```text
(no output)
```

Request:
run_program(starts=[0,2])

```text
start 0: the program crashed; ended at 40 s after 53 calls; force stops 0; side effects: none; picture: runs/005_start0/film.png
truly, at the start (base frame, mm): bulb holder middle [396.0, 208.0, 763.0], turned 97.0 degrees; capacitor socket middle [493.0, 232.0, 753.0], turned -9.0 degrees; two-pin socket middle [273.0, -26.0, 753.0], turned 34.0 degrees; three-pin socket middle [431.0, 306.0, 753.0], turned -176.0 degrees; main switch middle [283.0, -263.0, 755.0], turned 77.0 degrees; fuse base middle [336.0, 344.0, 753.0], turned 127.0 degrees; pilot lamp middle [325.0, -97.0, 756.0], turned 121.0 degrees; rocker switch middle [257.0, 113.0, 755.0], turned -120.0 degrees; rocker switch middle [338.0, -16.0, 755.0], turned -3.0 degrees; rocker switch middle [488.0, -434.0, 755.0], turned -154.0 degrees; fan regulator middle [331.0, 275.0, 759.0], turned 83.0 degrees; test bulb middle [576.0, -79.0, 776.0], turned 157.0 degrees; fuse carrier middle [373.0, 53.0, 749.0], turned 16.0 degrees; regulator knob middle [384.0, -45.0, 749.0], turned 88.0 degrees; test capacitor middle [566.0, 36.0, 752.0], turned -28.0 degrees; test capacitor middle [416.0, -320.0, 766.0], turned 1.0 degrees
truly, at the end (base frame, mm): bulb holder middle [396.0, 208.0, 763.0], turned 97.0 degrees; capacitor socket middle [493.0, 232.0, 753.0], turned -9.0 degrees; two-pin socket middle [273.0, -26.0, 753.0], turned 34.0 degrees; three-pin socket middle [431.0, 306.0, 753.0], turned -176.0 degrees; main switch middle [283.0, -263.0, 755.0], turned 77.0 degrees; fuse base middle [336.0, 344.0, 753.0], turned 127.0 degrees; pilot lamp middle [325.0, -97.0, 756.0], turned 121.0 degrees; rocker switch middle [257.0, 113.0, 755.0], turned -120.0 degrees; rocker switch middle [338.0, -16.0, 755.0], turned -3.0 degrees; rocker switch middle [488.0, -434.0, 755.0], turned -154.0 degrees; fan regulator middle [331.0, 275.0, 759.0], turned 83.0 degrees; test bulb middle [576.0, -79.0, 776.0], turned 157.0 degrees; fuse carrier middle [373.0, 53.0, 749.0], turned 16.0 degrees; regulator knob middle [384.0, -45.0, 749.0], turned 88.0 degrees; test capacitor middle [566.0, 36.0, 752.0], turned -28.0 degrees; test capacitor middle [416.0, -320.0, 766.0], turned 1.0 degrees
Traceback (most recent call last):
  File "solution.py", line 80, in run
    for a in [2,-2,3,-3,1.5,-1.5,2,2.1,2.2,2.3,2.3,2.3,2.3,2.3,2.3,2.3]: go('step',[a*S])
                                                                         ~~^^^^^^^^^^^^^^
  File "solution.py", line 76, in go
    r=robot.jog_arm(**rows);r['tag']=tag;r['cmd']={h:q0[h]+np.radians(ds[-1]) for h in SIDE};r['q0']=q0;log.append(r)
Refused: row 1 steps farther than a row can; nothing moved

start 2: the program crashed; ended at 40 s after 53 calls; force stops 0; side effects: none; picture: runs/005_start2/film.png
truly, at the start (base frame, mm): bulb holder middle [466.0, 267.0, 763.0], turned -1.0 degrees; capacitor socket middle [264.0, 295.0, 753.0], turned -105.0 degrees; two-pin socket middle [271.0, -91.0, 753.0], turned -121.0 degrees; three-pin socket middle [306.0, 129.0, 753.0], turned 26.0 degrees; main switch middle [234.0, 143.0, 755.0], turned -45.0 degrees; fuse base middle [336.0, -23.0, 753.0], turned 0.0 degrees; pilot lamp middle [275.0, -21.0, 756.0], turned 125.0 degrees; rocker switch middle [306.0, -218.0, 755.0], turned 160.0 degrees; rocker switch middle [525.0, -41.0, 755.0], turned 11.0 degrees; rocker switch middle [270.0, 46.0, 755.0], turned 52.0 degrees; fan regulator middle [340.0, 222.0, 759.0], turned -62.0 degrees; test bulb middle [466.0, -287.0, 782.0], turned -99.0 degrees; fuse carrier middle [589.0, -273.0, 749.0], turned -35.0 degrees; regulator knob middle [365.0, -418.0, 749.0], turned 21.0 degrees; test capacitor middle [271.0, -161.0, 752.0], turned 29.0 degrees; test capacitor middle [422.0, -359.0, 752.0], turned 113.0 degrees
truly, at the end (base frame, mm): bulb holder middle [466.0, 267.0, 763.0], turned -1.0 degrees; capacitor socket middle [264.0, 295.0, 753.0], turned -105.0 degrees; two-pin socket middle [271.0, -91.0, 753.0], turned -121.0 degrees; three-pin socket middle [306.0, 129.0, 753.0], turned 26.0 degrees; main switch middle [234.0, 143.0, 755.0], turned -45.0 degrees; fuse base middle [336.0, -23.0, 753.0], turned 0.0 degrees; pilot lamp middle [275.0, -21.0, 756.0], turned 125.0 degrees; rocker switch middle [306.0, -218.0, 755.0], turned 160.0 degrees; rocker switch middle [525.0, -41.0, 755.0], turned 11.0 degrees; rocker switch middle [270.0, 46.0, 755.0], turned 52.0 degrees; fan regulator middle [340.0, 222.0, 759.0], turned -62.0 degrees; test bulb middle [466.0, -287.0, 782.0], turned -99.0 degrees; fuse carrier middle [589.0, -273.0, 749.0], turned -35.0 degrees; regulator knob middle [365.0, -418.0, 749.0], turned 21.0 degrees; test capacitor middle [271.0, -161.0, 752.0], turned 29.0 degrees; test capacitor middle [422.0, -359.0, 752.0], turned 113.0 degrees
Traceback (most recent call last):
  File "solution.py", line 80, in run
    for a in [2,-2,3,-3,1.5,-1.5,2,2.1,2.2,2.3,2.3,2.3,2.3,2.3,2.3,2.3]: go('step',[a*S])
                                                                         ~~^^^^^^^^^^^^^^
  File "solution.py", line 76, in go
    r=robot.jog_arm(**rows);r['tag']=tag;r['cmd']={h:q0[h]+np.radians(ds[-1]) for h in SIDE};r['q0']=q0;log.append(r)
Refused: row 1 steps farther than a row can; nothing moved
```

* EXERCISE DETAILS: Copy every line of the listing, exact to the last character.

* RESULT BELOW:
```text
(no output)
```

Request:
run_program(starts=[0,2])

```text
start 0: the program crashed; ended at 40 s after 53 calls; force stops 0; side effects: none; picture: runs/005_start0/film.png
truly, at the start (base frame, mm): bulb holder middle [396.0, 208.0, 763.0], turned 97.0 degrees; capacitor socket middle [493.0, 232.0, 753.0], turned -9.0 degrees; two-pin socket middle [273.0, -26.0, 753.0], turned 34.0 degrees; three-pin socket middle [431.0, 306.0, 753.0], turned -176.0 degrees; main switch middle [283.0, -263.0, 755.0], turned 77.0 degrees; fuse base middle [336.0, 344.0, 753.0], turned 127.0 degrees; pilot lamp middle [325.0, -97.0, 756.0], turned 121.0 degrees; rocker switch middle [257.0, 113.0, 755.0], turned -120.0 degrees; rocker switch middle [338.0, -16.0, 755.0], turned -3.0 degrees; rocker switch middle [488.0, -434.0, 755.0], turned -154.0 degrees; fan regulator middle [331.0, 275.0, 759.0], turned 83.0 degrees; test bulb middle [576.0, -79.0, 776.0], turned 157.0 degrees; fuse carrier middle [373.0, 53.0, 749.0], turned 16.0 degrees; regulator knob middle [384.0, -45.0, 749.0], turned 88.0 degrees; test capacitor middle [566.0, 36.0, 752.0], turned -28.0 degrees; test capacitor middle [416.0, -320.0, 766.0], turned 1.0 degrees
truly, at the end (base frame, mm): bulb holder middle [396.0, 208.0, 763.0], turned 97.0 degrees; capacitor socket middle [493.0, 232.0, 753.0], turned -9.0 degrees; two-pin socket middle [273.0, -26.0, 753.0], turned 34.0 degrees; three-pin socket middle [431.0, 306.0, 753.0], turned -176.0 degrees; main switch middle [283.0, -263.0, 755.0], turned 77.0 degrees; fuse base middle [336.0, 344.0, 753.0], turned 127.0 degrees; pilot lamp middle [325.0, -97.0, 756.0], turned 121.0 degrees; rocker switch middle [257.0, 113.0, 755.0], turned -120.0 degrees; rocker switch middle [338.0, -16.0, 755.0], turned -3.0 degrees; rocker switch middle [488.0, -434.0, 755.0], turned -154.0 degrees; fan regulator middle [331.0, 275.0, 759.0], turned 83.0 degrees; test bulb middle [576.0, -79.0, 776.0], turned 157.0 degrees; fuse carrier middle [373.0, 53.0, 749.0], turned 16.0 degrees; regulator knob middle [384.0, -45.0, 749.0], turned 88.0 degrees; test capacitor middle [566.0, 36.0, 752.0], turned -28.0 degrees; test capacitor middle [416.0, -320.0, 766.0], turned 1.0 degrees
Traceback (most recent call last):
  File "solution.py", line 80, in run
    for a in [2,-2,3,-3,1.5,-1.5,2,2.1,2.2,2.3,2.3,2.3,2.3,2.3,2.3,2.3]: go('step',[a*S])
                                                                         ~~^^^^^^^^^^^^^^
  File "solution.py", line 76, in go
    r=robot.jog_arm(**rows);r['tag']=tag;r['cmd']={h:q0[h]+np.radians(ds[-1]) for h in SIDE};r['q0']=q0;log.append(r)
Refused: row 1 steps farther than a row can; nothing moved

start 2: the program crashed; ended at 40 s after 53 calls; force stops 0; side effects: none; picture: runs/005_start2/film.png
truly, at the start (base frame, mm): bulb holder middle [466.0, 267.0, 763.0], turned -1.0 degrees; capacitor socket middle [264.0, 295.0, 753.0], turned -105.0 degrees; two-pin socket middle [271.0, -91.0, 753.0], turned -121.0 degrees; three-pin socket middle [306.0, 129.0, 753.0], turned 26.0 degrees; main switch middle [234.0, 143.0, 755.0], turned -45.0 degrees; fuse base middle [336.0, -23.0, 753.0], turned 0.0 degrees; pilot lamp middle [275.0, -21.0, 756.0], turned 125.0 degrees; rocker switch middle [306.0, -218.0, 755.0], turned 160.0 degrees; rocker switch middle [525.0, -41.0, 755.0], turned 11.0 degrees; rocker switch middle [270.0, 46.0, 755.0], turned 52.0 degrees; fan regulator middle [340.0, 222.0, 759.0], turned -62.0 degrees; test bulb middle [466.0, -287.0, 782.0], turned -99.0 degrees; fuse carrier middle [589.0, -273.0, 749.0], turned -35.0 degrees; regulator knob middle [365.0, -418.0, 749.0], turned 21.0 degrees; test capacitor middle [271.0, -161.0, 752.0], turned 29.0 degrees; test capacitor middle [422.0, -359.0, 752.0], turned 113.0 degrees
truly, at the end (base frame, mm): bulb holder middle [466.0, 267.0, 763.0], turned -1.0 degrees; capacitor socket middle [264.0, 295.0, 753.0], turned -105.0 degrees; two-pin socket middle [271.0, -91.0, 753.0], turned -121.0 degrees; three-pin socket middle [306.0, 129.0, 753.0], turned 26.0 degrees; main switch middle [234.0, 143.0, 755.0], turned -45.0 degrees; fuse base middle [336.0, -23.0, 753.0], turned 0.0 degrees; pilot lamp middle [275.0, -21.0, 756.0], turned 125.0 degrees; rocker switch middle [306.0, -218.0, 755.0], turned 160.0 degrees; rocker switch middle [525.0, -41.0, 755.0], turned 11.0 degrees; rocker switch middle [270.0, 46.0, 755.0], turned 52.0 degrees; fan regulator middle [340.0, 222.0, 759.0], turned -62.0 degrees; test bulb middle [466.0, -287.0, 782.0], turned -99.0 degrees; fuse carrier middle [589.0, -273.0, 749.0], turned -35.0 degrees; regulator knob middle [365.0, -418.0, 749.0], turned 21.0 degrees; test capacitor middle [271.0, -161.0, 752.0], turned 29.0 degrees; test capacitor middle [422.0, -359.0, 752.0], turned 113.0 degrees
Traceback (most recent call last):
  File "solution.py", line 80, in run
    for a in [2,-2,3,-3,1.5,-1.5,2,2.1,2.2,2.3,2.3,2.3,2.3,2.3,2.3,2.3]: go('step',[a*S])
                                                                         ~~^^^^^^^^^^^^^^
  File "solution.py", line 76, in go
    r=robot.jog_arm(**rows);r['tag']=tag;r['cmd']={h:q0[h]+np.radians(ds[-1]) for h in SIDE};r['q0']=q0;log.append(r)
Refused: row 1 steps farther than a row can; nothing moved
```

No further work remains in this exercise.